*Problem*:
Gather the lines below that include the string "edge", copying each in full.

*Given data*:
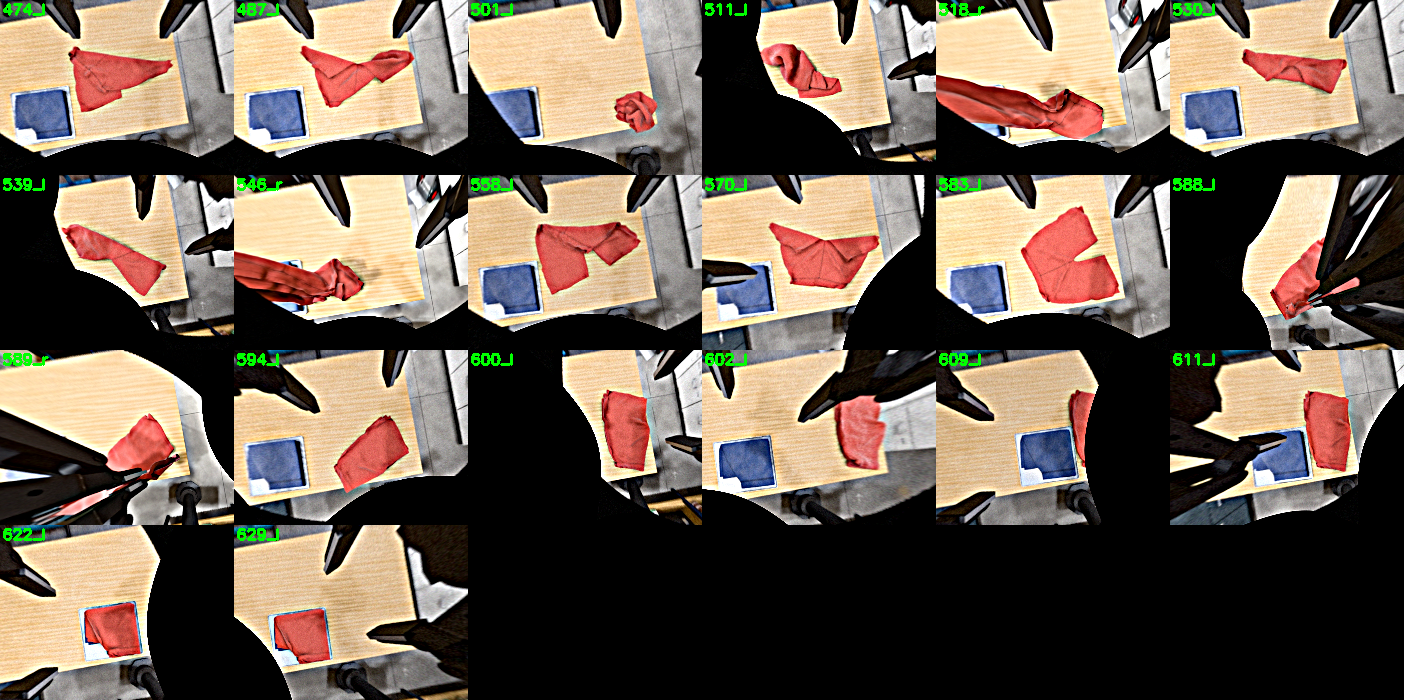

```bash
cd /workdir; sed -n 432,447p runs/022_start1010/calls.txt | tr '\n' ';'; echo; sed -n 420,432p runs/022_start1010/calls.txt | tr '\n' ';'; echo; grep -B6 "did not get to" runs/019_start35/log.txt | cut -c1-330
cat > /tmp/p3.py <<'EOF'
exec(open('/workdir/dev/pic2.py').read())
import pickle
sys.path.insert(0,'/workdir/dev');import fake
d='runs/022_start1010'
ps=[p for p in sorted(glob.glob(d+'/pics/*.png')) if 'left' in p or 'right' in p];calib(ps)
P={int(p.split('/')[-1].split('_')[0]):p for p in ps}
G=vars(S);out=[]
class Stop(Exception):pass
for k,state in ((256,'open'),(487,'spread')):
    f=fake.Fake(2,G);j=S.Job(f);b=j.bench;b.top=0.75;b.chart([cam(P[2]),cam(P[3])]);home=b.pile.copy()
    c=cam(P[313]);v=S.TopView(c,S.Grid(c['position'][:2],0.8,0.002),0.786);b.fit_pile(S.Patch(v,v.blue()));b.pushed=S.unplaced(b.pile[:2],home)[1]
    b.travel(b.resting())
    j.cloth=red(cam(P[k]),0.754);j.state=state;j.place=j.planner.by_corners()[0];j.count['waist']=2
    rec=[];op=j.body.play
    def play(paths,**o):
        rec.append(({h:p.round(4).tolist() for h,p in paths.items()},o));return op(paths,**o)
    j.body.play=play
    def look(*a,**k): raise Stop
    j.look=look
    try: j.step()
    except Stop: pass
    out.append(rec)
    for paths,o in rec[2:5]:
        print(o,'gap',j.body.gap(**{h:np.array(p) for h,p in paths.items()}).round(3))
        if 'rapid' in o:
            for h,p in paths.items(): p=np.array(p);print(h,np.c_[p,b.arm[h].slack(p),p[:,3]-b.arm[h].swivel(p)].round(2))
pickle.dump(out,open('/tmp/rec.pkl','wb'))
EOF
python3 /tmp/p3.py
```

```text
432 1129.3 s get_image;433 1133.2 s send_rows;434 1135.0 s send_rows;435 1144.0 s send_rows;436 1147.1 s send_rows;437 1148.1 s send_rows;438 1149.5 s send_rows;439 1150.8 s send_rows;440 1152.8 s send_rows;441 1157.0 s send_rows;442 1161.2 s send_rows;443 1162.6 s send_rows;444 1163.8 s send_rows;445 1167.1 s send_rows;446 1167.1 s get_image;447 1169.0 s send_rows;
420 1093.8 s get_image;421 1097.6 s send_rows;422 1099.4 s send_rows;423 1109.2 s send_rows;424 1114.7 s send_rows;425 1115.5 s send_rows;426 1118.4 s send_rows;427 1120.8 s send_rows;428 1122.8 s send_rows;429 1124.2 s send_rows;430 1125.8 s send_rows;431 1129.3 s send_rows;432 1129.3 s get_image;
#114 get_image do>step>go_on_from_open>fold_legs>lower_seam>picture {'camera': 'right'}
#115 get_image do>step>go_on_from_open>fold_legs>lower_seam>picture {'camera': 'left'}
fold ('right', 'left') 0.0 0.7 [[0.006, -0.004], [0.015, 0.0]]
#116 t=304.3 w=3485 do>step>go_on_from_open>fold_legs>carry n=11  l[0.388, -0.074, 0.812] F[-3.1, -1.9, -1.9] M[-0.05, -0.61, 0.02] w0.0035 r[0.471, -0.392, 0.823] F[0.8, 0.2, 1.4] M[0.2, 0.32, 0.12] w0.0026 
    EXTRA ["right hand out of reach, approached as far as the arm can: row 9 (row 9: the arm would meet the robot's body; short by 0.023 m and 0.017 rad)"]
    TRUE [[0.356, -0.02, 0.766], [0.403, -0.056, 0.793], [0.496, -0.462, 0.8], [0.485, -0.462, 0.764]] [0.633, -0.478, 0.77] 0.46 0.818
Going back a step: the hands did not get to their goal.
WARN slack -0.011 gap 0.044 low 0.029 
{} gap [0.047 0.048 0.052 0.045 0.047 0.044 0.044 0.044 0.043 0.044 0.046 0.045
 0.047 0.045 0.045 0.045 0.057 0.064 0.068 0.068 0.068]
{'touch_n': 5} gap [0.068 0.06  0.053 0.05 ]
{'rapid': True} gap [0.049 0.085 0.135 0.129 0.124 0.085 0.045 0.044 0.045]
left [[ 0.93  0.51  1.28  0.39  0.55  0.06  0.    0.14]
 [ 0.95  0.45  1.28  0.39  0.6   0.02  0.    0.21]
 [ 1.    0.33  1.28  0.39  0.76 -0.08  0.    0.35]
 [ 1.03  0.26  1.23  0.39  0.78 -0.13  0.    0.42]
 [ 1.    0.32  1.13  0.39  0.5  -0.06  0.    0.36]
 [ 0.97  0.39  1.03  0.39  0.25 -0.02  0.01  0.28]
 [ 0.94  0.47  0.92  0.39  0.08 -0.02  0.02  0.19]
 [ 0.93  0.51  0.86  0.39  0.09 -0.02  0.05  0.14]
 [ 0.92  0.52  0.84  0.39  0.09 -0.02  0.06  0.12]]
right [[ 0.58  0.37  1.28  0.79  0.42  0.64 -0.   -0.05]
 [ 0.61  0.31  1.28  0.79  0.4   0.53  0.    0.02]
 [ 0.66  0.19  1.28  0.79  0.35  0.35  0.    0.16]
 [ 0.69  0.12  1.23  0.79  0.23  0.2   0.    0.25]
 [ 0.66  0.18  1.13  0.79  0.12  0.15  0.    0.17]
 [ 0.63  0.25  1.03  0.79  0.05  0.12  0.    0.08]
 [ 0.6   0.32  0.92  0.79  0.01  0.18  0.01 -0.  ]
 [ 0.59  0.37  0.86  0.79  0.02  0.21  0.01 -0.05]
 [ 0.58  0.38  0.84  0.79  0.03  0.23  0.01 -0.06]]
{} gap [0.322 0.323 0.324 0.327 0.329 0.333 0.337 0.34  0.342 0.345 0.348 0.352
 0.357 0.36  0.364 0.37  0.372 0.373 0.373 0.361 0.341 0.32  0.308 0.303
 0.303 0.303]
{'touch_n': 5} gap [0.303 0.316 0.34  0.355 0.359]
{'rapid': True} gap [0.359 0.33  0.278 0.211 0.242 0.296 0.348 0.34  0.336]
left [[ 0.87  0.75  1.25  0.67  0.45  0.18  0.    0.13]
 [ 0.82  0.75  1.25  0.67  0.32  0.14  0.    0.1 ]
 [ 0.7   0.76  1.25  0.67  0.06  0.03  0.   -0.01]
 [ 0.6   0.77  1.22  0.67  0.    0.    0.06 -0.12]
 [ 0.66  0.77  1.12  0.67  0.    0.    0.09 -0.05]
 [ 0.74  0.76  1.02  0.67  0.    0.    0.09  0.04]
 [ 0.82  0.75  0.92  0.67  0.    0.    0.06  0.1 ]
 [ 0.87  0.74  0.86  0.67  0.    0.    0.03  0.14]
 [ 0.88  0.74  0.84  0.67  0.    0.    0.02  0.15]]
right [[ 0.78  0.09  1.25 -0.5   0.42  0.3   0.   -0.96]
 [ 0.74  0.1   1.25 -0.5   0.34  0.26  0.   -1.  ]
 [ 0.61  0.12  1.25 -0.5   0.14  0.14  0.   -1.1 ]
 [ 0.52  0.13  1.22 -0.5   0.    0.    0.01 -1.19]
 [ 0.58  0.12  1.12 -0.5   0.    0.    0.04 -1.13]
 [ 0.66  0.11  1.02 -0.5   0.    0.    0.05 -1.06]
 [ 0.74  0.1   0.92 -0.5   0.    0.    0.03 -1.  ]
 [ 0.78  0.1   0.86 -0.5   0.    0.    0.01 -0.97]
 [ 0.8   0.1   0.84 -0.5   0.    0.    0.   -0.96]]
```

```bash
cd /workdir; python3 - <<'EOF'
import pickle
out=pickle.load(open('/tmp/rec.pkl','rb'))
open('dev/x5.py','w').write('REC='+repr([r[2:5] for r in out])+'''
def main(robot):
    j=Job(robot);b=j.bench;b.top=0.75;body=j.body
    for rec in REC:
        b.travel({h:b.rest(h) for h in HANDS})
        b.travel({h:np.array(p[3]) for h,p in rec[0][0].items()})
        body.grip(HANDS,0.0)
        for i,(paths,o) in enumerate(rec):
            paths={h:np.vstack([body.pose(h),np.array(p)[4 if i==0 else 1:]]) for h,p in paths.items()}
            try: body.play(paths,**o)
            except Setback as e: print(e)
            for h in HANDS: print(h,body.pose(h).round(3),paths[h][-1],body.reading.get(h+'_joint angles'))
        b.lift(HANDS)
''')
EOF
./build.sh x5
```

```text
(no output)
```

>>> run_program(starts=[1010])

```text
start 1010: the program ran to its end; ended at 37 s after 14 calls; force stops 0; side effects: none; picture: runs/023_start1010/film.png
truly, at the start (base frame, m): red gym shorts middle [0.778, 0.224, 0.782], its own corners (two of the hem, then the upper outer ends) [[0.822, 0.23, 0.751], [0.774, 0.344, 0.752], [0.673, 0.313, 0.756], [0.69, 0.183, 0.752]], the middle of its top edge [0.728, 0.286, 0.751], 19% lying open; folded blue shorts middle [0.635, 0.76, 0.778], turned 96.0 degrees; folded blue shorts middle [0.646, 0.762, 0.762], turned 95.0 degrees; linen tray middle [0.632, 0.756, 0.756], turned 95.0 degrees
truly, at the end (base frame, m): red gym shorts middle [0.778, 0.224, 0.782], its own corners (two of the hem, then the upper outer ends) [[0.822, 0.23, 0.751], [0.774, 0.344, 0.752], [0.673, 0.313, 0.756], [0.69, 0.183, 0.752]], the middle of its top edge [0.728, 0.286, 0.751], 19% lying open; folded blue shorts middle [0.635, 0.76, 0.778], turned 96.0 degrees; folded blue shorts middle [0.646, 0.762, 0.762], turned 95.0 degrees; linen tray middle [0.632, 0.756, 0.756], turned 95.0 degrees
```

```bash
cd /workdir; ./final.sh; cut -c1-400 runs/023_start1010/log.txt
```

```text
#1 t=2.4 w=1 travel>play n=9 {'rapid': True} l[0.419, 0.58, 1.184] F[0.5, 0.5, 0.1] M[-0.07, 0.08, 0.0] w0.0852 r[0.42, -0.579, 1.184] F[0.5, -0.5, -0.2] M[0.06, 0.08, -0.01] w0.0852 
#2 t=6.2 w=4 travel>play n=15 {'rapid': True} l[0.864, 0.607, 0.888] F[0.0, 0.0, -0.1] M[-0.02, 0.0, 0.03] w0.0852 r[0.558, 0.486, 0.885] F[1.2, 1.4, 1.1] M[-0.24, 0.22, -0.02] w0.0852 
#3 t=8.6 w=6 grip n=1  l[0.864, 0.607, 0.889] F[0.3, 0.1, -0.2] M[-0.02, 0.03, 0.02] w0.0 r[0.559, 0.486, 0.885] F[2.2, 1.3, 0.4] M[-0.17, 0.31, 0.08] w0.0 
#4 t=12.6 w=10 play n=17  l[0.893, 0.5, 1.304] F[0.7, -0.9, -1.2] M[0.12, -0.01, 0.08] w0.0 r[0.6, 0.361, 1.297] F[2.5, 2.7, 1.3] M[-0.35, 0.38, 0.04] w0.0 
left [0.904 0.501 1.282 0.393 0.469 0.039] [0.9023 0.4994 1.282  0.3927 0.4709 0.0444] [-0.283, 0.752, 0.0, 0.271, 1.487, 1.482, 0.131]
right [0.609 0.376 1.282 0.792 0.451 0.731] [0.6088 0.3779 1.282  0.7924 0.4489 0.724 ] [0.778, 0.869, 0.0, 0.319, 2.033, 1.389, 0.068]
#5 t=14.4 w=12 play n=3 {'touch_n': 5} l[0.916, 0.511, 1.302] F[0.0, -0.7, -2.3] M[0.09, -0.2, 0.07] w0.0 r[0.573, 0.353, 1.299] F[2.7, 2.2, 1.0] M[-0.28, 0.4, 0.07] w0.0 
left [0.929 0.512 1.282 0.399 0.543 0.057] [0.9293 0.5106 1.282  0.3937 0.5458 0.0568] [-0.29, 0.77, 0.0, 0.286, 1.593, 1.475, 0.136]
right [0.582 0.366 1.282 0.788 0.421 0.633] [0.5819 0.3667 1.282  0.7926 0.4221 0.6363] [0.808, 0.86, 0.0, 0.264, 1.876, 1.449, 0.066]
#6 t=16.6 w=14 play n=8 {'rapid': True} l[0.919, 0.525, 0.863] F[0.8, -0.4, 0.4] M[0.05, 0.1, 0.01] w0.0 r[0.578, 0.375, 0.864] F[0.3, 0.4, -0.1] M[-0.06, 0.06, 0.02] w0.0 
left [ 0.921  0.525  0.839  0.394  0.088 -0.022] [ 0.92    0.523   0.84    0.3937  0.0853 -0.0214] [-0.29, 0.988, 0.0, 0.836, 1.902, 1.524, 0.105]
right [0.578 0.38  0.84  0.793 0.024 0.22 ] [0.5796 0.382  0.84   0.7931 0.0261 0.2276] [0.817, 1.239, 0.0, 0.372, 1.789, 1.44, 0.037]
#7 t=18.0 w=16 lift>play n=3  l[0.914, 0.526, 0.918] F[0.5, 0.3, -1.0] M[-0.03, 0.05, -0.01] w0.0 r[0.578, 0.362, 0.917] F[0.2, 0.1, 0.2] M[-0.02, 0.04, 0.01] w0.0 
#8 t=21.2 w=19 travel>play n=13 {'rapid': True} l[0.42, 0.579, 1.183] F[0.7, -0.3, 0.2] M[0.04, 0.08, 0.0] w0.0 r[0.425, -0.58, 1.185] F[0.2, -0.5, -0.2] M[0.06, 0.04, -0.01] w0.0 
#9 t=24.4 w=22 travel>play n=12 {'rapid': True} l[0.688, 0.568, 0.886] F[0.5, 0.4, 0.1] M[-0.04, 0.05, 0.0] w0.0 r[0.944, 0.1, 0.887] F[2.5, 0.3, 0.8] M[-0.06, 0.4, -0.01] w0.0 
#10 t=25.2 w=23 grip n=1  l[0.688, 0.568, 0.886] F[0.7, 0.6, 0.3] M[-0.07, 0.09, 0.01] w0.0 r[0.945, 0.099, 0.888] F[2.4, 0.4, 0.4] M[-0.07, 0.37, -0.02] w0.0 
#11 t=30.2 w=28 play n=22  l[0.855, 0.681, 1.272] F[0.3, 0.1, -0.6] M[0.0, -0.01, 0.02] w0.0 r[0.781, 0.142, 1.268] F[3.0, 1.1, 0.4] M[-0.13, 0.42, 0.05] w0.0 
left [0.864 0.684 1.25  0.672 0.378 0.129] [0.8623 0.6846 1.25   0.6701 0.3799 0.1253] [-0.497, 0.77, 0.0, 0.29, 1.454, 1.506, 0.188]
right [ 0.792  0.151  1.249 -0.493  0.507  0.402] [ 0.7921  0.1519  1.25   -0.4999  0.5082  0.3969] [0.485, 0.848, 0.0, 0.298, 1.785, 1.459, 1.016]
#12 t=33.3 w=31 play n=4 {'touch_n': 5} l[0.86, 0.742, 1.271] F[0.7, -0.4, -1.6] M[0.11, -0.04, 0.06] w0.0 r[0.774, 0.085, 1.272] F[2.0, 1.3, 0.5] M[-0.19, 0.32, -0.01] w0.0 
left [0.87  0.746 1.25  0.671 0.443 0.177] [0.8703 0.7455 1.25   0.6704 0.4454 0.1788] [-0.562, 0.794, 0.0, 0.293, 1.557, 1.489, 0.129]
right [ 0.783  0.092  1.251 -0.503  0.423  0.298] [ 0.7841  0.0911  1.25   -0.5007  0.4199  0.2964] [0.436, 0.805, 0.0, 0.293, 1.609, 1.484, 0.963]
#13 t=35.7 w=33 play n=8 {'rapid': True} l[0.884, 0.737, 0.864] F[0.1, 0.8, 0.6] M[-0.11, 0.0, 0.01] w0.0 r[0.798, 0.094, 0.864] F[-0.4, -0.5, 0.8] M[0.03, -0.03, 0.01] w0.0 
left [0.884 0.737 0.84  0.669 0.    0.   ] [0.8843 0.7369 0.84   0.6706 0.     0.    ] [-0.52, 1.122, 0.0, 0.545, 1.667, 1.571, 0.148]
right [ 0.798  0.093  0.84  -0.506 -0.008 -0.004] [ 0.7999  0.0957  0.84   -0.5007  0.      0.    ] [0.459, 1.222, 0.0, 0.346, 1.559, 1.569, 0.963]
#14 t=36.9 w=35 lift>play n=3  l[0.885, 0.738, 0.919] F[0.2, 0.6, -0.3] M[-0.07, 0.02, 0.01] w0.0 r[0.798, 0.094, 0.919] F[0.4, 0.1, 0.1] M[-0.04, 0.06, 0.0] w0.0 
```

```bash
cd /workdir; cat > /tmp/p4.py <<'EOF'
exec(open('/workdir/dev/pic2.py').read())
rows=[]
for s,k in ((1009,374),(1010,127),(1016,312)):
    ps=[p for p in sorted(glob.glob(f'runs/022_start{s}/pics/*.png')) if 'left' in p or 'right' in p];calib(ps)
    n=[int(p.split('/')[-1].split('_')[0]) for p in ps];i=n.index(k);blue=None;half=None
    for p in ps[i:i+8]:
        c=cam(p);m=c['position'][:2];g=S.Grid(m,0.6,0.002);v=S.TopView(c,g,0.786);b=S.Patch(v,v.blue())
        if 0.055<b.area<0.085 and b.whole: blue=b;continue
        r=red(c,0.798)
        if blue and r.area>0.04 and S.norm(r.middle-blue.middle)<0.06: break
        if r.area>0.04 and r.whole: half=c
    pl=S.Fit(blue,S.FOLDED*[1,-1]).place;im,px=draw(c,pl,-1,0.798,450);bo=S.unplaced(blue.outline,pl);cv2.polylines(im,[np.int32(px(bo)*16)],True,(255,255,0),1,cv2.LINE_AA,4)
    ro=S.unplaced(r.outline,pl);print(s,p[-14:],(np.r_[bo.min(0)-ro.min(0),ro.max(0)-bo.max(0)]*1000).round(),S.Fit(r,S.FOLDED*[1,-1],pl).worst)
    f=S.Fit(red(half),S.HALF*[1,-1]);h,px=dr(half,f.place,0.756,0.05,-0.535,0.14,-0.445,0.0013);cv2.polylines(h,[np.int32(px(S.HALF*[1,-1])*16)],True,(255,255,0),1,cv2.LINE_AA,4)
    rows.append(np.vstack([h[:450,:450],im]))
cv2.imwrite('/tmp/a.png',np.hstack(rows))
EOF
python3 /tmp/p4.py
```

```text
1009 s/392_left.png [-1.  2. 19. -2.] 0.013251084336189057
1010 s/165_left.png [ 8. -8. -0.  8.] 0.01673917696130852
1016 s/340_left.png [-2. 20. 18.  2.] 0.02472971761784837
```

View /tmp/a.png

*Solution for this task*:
truly, at the start (base frame, m): red gym shorts middle [0.778, 0.224, 0.782], its own corners (two of the hem, then the upper outer ends) [[0.822, 0.23, 0.751], [0.774, 0.344, 0.752], [0.673, 0.313, 0.756], [0.69, 0.183, 0.752]], the middle of its top edge [0.728, 0.286, 0.751], 19% lying open; folded blue shorts middle [0.635, 0.76, 0.778], turned 96.0 degrees; folded blue shorts middle [0.646, 0.762, 0.762], turned 95.0 degrees; linen tray middle [0.632, 0.756, 0.756], turned 95.0 degrees
truly, at the end (base frame, m): red gym shorts middle [0.778, 0.224, 0.782], its own corners (two of the hem, then the upper outer ends) [[0.822, 0.23, 0.751], [0.774, 0.344, 0.752], [0.673, 0.313, 0.756], [0.69, 0.183, 0.752]], the middle of its top edge [0.728, 0.286, 0.751], 19% lying open; folded blue shorts middle [0.635, 0.76, 0.778], turned 96.0 degrees; folded blue shorts middle [0.646, 0.762, 0.762], turned 95.0 degrees; linen tray middle [0.632, 0.756, 0.756], turned 95.0 degrees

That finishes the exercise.